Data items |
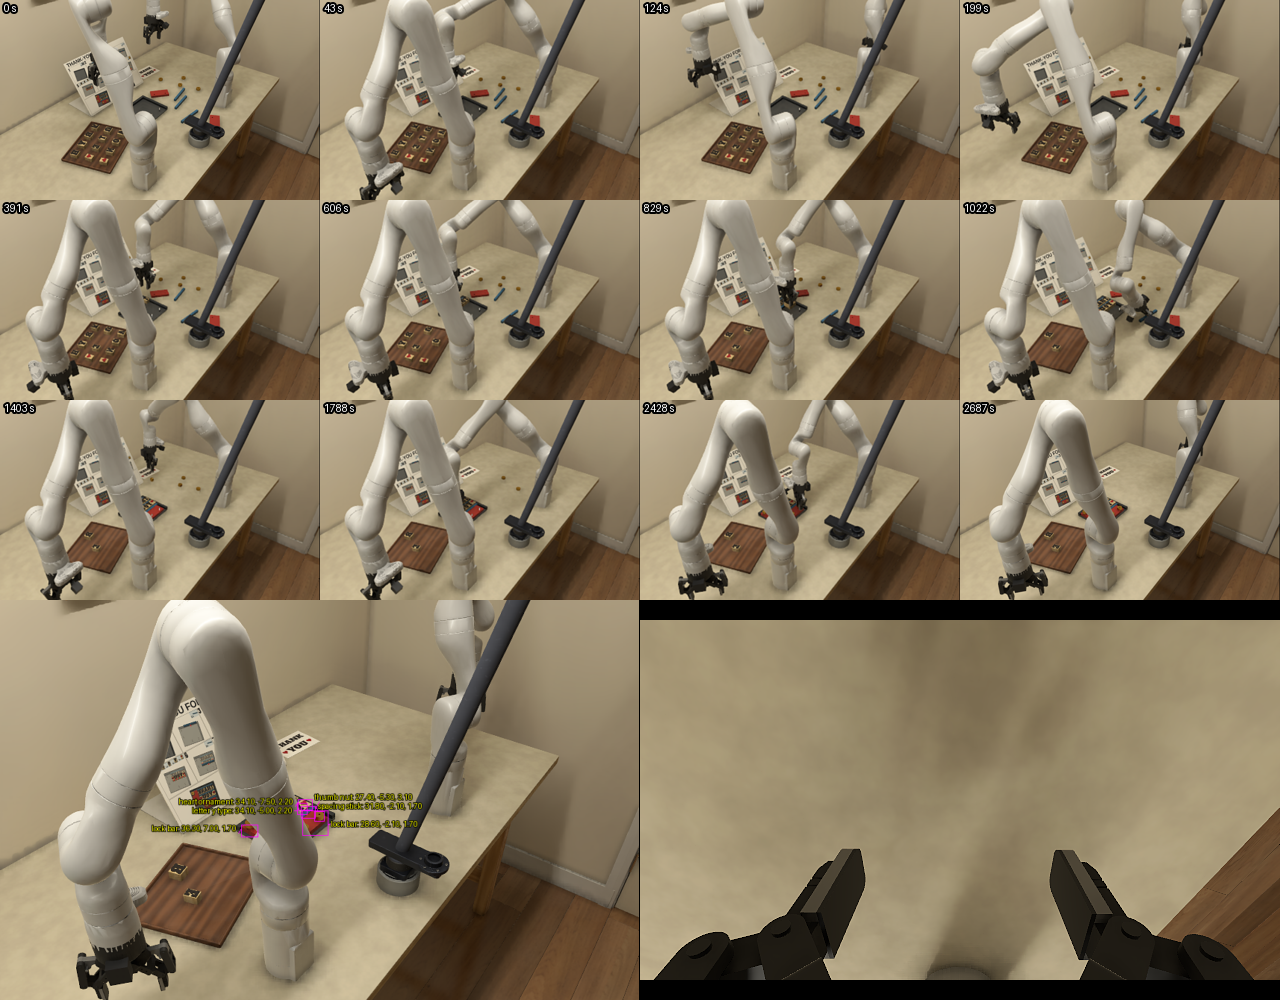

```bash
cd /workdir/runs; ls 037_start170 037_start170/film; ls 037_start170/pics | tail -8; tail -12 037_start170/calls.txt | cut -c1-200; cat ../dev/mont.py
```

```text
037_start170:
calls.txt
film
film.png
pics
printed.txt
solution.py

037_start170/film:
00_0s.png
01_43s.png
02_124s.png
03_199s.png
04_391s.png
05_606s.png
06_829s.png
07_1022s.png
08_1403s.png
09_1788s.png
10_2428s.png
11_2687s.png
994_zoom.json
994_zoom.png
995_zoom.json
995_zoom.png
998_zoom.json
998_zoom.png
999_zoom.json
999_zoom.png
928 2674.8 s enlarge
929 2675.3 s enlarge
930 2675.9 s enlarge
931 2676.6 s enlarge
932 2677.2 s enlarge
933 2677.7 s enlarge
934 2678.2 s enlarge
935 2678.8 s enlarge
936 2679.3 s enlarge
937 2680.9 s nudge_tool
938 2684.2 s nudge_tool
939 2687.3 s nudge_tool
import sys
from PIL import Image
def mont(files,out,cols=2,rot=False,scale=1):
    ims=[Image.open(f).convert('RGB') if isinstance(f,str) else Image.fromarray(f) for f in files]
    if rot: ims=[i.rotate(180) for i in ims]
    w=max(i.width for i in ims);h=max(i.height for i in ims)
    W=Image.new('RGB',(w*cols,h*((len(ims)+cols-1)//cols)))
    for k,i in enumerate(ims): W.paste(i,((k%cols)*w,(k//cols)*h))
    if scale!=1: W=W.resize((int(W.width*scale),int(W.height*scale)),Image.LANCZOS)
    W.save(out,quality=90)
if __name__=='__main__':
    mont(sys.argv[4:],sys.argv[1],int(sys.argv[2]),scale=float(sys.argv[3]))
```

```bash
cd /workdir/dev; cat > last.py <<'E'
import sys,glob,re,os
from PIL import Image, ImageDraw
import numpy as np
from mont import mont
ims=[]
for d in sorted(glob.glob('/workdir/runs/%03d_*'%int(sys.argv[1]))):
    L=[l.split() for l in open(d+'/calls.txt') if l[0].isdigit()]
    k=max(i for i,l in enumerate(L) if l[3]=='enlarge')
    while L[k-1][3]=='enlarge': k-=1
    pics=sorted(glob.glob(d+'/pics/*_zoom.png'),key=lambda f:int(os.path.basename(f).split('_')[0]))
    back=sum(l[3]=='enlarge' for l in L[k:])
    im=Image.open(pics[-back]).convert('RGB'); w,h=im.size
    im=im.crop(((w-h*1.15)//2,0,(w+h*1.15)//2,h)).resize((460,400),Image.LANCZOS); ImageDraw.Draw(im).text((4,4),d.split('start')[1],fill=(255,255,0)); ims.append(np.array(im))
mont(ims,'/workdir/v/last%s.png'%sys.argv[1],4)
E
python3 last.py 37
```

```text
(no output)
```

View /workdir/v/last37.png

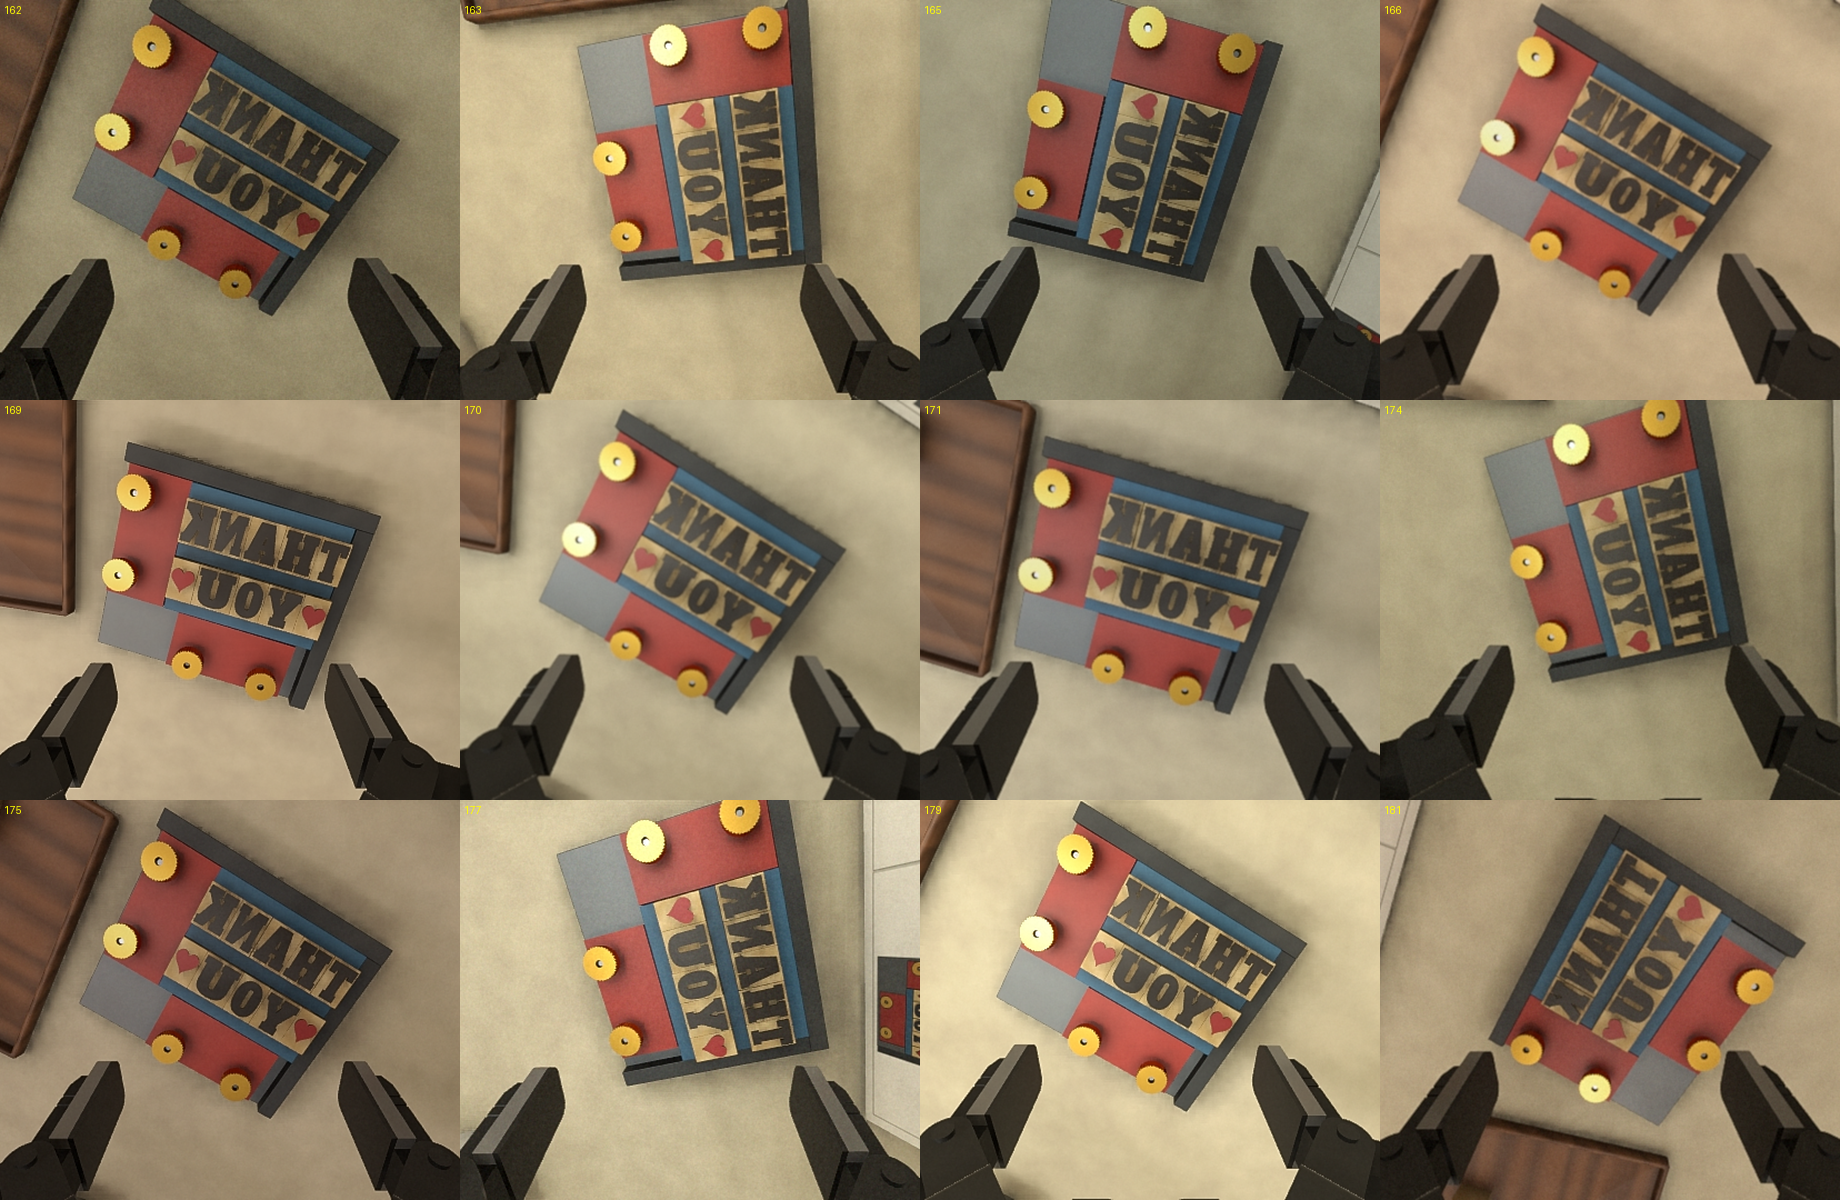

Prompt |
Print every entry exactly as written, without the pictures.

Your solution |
```bash
cd /workdir/runs; ls 037_start170 037_start170/film; ls 037_start170/pics | tail -8; tail -12 037_start170/calls.txt | cut -c1-200; cat ../dev/mont.py
```

```text
037_start170:
calls.txt
film
film.png
pics
printed.txt
solution.py

037_start170/film:
00_0s.png
01_43s.png
02_124s.png
03_199s.png
04_391s.png
05_606s.png
06_829s.png
07_1022s.png
08_1403s.png
09_1788s.png
10_2428s.png
11_2687s.png
994_zoom.json
994_zoom.png
995_zoom.json
995_zoom.png
998_zoom.json
998_zoom.png
999_zoom.json
999_zoom.png
928 2674.8 s enlarge
929 2675.3 s enlarge
930 2675.9 s enlarge
931 2676.6 s enlarge
932 2677.2 s enlarge
933 2677.7 s enlarge
934 2678.2 s enlarge
935 2678.8 s enlarge
936 2679.3 s enlarge
937 2680.9 s nudge_tool
938 2684.2 s nudge_tool
939 2687.3 s nudge_tool
import sys
from PIL import Image
def mont(files,out,cols=2,rot=False,scale=1):
    ims=[Image.open(f).convert('RGB') if isinstance(f,str) else Image.fromarray(f) for f in files]
    if rot: ims=[i.rotate(180) for i in ims]
    w=max(i.width for i in ims);h=max(i.height for i in ims)
    W=Image.new('RGB',(w*cols,h*((len(ims)+cols-1)//cols)))
    for k,i in enumerate(ims): W.paste(i,((k%cols)*w,(k//cols)*h))
    if scale!=1: W=W.resize((int(W.width*scale),int(W.height*scale)),Image.LANCZOS)
    W.save(out,quality=90)
if __name__=='__main__':
    mont(sys.argv[4:],sys.argv[1],int(sys.argv[2]),scale=float(sys.argv[3]))
```

```bash
cd /workdir/dev; cat > last.py <<'E'
import sys,glob,re,os
from PIL import Image, ImageDraw
import numpy as np
from mont import mont
ims=[]
for d in sorted(glob.glob('/workdir/runs/%03d_*'%int(sys.argv[1]))):
    L=[l.split() for l in open(d+'/calls.txt') if l[0].isdigit()]
    k=max(i for i,l in enumerate(L) if l[3]=='enlarge')
    while L[k-1][3]=='enlarge': k-=1
    pics=sorted(glob.glob(d+'/pics/*_zoom.png'),key=lambda f:int(os.path.basename(f).split('_')[0]))
    back=sum(l[3]=='enlarge' for l in L[k:])
    im=Image.open(pics[-back]).convert('RGB'); w,h=im.size
    im=im.crop(((w-h*1.15)//2,0,(w+h*1.15)//2,h)).resize((460,400),Image.LANCZOS); ImageDraw.Draw(im).text((4,4),d.split('start')[1],fill=(255,255,0)); ims.append(np.array(im))
mont(ims,'/workdir/v/last%s.png'%sys.argv[1],4)
E
python3 last.py 37
```

```text
(no output)
```

View /workdir/v/last37.png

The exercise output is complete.